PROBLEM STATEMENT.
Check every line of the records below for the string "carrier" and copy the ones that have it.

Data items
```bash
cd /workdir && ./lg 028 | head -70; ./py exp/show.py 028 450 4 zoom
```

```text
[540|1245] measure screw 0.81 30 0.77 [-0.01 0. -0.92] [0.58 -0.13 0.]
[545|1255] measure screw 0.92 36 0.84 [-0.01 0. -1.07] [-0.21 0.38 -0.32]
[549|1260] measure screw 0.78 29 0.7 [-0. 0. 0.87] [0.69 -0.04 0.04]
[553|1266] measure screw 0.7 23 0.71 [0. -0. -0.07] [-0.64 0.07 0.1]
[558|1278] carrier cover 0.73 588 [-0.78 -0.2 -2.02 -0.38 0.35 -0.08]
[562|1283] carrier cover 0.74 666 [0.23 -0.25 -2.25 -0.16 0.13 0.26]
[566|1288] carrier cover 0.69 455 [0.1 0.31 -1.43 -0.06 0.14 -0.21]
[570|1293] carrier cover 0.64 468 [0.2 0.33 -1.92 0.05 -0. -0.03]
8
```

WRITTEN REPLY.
[558|1278] carrier cover 0.73 588 [-0.78 -0.2 -2.02 -0.38 0.35 -0.08]
[562|1283] carrier cover 0.74 666 [0.23 -0.25 -2.25 -0.16 0.13 0.26]
[566|1288] carrier cover 0.69 455 [0.1 0.31 -1.43 -0.06 0.14 -0.21]
[570|1293] carrier cover 0.64 468 [0.2 0.33 -1.92 0.05 -0. -0.03]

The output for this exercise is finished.